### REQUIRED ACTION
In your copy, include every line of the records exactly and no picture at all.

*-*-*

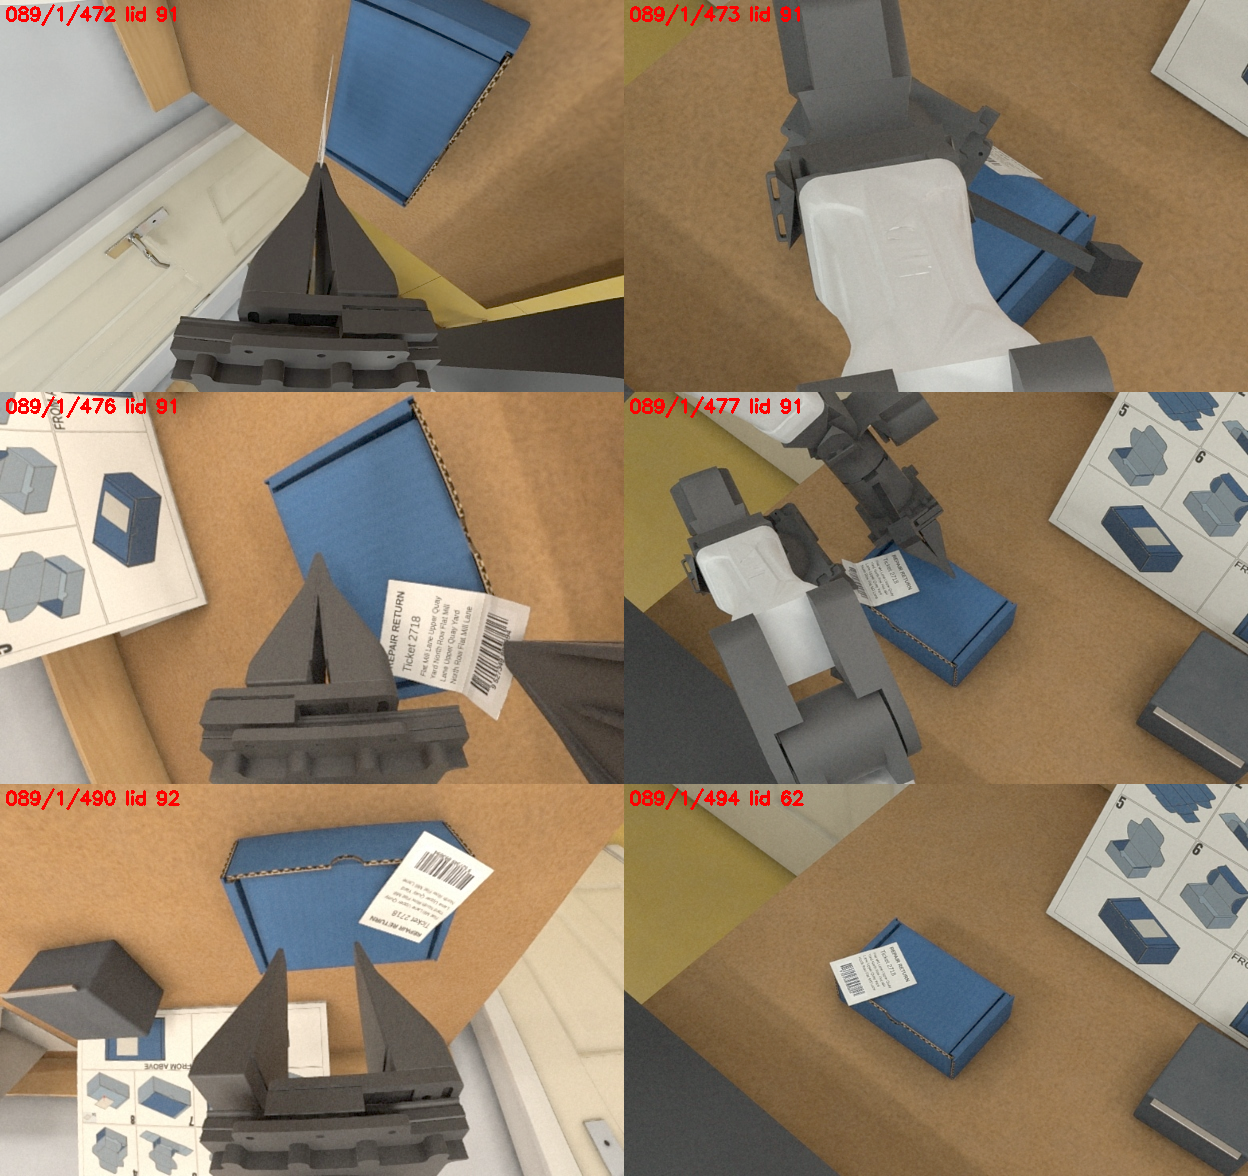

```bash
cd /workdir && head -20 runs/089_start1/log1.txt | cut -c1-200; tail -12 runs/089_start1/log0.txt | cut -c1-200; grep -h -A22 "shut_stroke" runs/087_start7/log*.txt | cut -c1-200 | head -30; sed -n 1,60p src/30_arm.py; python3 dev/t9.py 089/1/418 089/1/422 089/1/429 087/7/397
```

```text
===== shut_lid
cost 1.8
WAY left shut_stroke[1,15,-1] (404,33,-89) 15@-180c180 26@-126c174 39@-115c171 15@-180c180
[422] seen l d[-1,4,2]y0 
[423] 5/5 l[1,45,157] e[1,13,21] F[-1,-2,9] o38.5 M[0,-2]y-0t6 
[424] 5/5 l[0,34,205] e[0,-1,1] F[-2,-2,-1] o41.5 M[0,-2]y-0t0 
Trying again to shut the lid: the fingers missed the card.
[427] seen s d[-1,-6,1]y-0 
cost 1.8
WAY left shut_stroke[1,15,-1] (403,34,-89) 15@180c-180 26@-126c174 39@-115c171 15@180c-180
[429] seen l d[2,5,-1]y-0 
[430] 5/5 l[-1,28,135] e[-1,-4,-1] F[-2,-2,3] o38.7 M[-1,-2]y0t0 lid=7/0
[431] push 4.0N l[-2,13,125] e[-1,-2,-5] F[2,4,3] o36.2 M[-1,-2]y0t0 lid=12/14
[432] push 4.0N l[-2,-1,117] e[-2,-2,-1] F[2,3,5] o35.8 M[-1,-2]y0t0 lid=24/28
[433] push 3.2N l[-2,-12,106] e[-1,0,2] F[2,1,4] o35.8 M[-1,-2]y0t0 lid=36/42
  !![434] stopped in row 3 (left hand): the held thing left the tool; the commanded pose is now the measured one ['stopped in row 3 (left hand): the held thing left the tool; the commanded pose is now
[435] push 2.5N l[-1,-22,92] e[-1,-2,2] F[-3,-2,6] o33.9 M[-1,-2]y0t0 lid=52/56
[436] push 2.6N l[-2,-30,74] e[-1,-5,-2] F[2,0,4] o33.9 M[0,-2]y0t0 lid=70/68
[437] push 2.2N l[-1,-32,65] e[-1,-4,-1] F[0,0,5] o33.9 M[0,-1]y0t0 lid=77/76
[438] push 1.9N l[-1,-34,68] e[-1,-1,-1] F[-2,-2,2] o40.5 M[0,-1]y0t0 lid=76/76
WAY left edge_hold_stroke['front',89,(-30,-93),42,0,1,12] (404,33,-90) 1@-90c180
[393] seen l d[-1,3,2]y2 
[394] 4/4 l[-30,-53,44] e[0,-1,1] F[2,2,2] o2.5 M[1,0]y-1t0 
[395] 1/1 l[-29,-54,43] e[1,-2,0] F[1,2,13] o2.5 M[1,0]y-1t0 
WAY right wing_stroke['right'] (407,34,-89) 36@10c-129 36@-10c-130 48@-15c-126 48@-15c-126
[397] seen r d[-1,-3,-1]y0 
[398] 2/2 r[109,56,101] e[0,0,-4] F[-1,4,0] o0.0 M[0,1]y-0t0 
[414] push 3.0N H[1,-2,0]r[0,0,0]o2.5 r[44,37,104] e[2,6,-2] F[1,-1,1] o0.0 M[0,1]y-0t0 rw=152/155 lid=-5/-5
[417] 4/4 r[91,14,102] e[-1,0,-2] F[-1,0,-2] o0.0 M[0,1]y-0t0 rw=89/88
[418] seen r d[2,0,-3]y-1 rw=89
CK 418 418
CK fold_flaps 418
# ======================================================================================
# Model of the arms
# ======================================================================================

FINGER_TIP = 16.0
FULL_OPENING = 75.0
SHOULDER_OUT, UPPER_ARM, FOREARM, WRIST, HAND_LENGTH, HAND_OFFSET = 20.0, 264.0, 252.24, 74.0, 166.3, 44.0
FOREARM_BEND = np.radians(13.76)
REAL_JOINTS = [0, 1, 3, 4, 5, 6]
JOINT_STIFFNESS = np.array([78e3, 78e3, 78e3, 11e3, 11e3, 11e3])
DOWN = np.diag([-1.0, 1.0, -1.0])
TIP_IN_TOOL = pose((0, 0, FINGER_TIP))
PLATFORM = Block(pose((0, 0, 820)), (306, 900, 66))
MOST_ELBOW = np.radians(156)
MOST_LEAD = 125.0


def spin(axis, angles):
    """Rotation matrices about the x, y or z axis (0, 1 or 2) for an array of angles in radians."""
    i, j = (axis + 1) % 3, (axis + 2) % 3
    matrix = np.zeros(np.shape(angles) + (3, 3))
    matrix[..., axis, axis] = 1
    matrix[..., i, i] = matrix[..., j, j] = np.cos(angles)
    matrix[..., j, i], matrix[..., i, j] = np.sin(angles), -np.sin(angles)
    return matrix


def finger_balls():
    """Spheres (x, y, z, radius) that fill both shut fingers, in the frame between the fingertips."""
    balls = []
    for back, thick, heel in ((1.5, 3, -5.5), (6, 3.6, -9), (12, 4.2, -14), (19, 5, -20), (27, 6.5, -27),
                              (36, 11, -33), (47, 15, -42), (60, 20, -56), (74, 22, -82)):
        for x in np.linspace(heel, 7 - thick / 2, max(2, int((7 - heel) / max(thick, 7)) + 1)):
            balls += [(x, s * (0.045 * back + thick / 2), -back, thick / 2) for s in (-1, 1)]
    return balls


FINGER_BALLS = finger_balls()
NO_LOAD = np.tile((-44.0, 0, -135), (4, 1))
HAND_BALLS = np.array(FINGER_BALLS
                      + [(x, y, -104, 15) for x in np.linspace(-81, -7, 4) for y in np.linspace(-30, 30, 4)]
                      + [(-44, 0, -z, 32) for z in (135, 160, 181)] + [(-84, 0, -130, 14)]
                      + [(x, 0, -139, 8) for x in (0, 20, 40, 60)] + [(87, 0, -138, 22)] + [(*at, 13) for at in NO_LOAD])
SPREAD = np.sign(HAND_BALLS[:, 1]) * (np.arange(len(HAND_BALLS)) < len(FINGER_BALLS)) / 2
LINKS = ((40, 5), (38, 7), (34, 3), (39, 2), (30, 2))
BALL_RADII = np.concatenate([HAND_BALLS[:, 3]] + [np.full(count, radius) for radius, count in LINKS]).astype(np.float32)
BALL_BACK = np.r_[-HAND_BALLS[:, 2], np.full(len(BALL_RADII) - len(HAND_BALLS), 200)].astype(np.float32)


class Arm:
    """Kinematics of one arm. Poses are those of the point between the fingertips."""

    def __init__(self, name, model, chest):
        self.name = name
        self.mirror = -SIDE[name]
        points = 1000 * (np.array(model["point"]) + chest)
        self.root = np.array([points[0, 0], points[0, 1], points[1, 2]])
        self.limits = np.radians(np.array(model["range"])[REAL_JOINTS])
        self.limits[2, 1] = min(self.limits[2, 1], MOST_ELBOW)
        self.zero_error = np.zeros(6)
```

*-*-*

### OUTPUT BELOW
```bash
cd /workdir && head -20 runs/089_start1/log1.txt | cut -c1-200; tail -12 runs/089_start1/log0.txt | cut -c1-200; grep -h -A22 "shut_stroke" runs/087_start7/log*.txt | cut -c1-200 | head -30; sed -n 1,60p src/30_arm.py; python3 dev/t9.py 089/1/418 089/1/422 089/1/429 087/7/397
```

```text
===== shut_lid
cost 1.8
WAY left shut_stroke[1,15,-1] (404,33,-89) 15@-180c180 26@-126c174 39@-115c171 15@-180c180
[422] seen l d[-1,4,2]y0 
[423] 5/5 l[1,45,157] e[1,13,21] F[-1,-2,9] o38.5 M[0,-2]y-0t6 
[424] 5/5 l[0,34,205] e[0,-1,1] F[-2,-2,-1] o41.5 M[0,-2]y-0t0 
Trying again to shut the lid: the fingers missed the card.
[427] seen s d[-1,-6,1]y-0 
cost 1.8
WAY left shut_stroke[1,15,-1] (403,34,-89) 15@180c-180 26@-126c174 39@-115c171 15@180c-180
[429] seen l d[2,5,-1]y-0 
[430] 5/5 l[-1,28,135] e[-1,-4,-1] F[-2,-2,3] o38.7 M[-1,-2]y0t0 lid=7/0
[431] push 4.0N l[-2,13,125] e[-1,-2,-5] F[2,4,3] o36.2 M[-1,-2]y0t0 lid=12/14
[432] push 4.0N l[-2,-1,117] e[-2,-2,-1] F[2,3,5] o35.8 M[-1,-2]y0t0 lid=24/28
[433] push 3.2N l[-2,-12,106] e[-1,0,2] F[2,1,4] o35.8 M[-1,-2]y0t0 lid=36/42
  !![434] stopped in row 3 (left hand): the held thing left the tool; the commanded pose is now the measured one ['stopped in row 3 (left hand): the held thing left the tool; the commanded pose is now
[435] push 2.5N l[-1,-22,92] e[-1,-2,2] F[-3,-2,6] o33.9 M[-1,-2]y0t0 lid=52/56
[436] push 2.6N l[-2,-30,74] e[-1,-5,-2] F[2,0,4] o33.9 M[0,-2]y0t0 lid=70/68
[437] push 2.2N l[-1,-32,65] e[-1,-4,-1] F[0,0,5] o33.9 M[0,-1]y0t0 lid=77/76
[438] push 1.9N l[-1,-34,68] e[-1,-1,-1] F[-2,-2,2] o40.5 M[0,-1]y0t0 lid=76/76
WAY left edge_hold_stroke['front',89,(-30,-93),42,0,1,12] (404,33,-90) 1@-90c180
[393] seen l d[-1,3,2]y2 
[394] 4/4 l[-30,-53,44] e[0,-1,1] F[2,2,2] o2.5 M[1,0]y-1t0 
[395] 1/1 l[-29,-54,43] e[1,-2,0] F[1,2,13] o2.5 M[1,0]y-1t0 
WAY right wing_stroke['right'] (407,34,-89) 36@10c-129 36@-10c-130 48@-15c-126 48@-15c-126
[397] seen r d[-1,-3,-1]y0 
[398] 2/2 r[109,56,101] e[0,0,-4] F[-1,4,0] o0.0 M[0,1]y-0t0 
[414] push 3.0N H[1,-2,0]r[0,0,0]o2.5 r[44,37,104] e[2,6,-2] F[1,-1,1] o0.0 M[0,1]y-0t0 rw=152/155 lid=-5/-5
[417] 4/4 r[91,14,102] e[-1,0,-2] F[-1,0,-2] o0.0 M[0,1]y-0t0 rw=89/88
[418] seen r d[2,0,-3]y-1 rw=89
CK 418 418
CK fold_flaps 418
# ======================================================================================
# Model of the arms
# ======================================================================================

FINGER_TIP = 16.0
FULL_OPENING = 75.0
SHOULDER_OUT, UPPER_ARM, FOREARM, WRIST, HAND_LENGTH, HAND_OFFSET = 20.0, 264.0, 252.24, 74.0, 166.3, 44.0
FOREARM_BEND = np.radians(13.76)
REAL_JOINTS = [0, 1, 3, 4, 5, 6]
JOINT_STIFFNESS = np.array([78e3, 78e3, 78e3, 11e3, 11e3, 11e3])
DOWN = np.diag([-1.0, 1.0, -1.0])
TIP_IN_TOOL = pose((0, 0, FINGER_TIP))
PLATFORM = Block(pose((0, 0, 820)), (306, 900, 66))
MOST_ELBOW = np.radians(156)
MOST_LEAD = 125.0


def spin(axis, angles):
    """Rotation matrices about the x, y or z axis (0, 1 or 2) for an array of angles in radians."""
    i, j = (axis + 1) % 3, (axis + 2) % 3
    matrix = np.zeros(np.shape(angles) + (3, 3))
    matrix[..., axis, axis] = 1
    matrix[..., i, i] = matrix[..., j, j] = np.cos(angles)
    matrix[..., j, i], matrix[..., i, j] = np.sin(angles), -np.sin(angles)
    return matrix


def finger_balls():
    """Spheres (x, y, z, radius) that fill both shut fingers, in the frame between the fingertips."""
    balls = []
    for back, thick, heel in ((1.5, 3, -5.5), (6, 3.6, -9), (12, 4.2, -14), (19, 5, -20), (27, 6.5, -27),
                              (36, 11, -33), (47, 15, -42), (60, 20, -56), (74, 22, -82)):
        for x in np.linspace(heel, 7 - thick / 2, max(2, int((7 - heel) / max(thick, 7)) + 1)):
            balls += [(x, s * (0.045 * back + thick / 2), -back, thick / 2) for s in (-1, 1)]
    return balls


FINGER_BALLS = finger_balls()
NO_LOAD = np.tile((-44.0, 0, -135), (4, 1))
HAND_BALLS = np.array(FINGER_BALLS
                      + [(x, y, -104, 15) for x in np.linspace(-81, -7, 4) for y in np.linspace(-30, 30, 4)]
                      + [(-44, 0, -z, 32) for z in (135, 160, 181)] + [(-84, 0, -130, 14)]
                      + [(x, 0, -139, 8) for x in (0, 20, 40, 60)] + [(87, 0, -138, 22)] + [(*at, 13) for at in NO_LOAD])
SPREAD = np.sign(HAND_BALLS[:, 1]) * (np.arange(len(HAND_BALLS)) < len(FINGER_BALLS)) / 2
LINKS = ((40, 5), (38, 7), (34, 3), (39, 2), (30, 2))
BALL_RADII = np.concatenate([HAND_BALLS[:, 3]] + [np.full(count, radius) for radius, count in LINKS]).astype(np.float32)
BALL_BACK = np.r_[-HAND_BALLS[:, 2], np.full(len(BALL_RADII) - len(HAND_BALLS), 200)].astype(np.float32)


class Arm:
    """Kinematics of one arm. Poses are those of the point between the fingertips."""

    def __init__(self, name, model, chest):
        self.name = name
        self.mirror = -SIDE[name]
        points = 1000 * (np.array(model["point"]) + chest)
        self.root = np.array([points[0, 0], points[0, 1], points[1, 2]])
        self.limits = np.radians(np.array(model["range"])[REAL_JOINTS])
        self.limits[2, 1] = min(self.limits[2, 1], MOST_ELBOW)
        self.zero_error = np.zeros(6)
```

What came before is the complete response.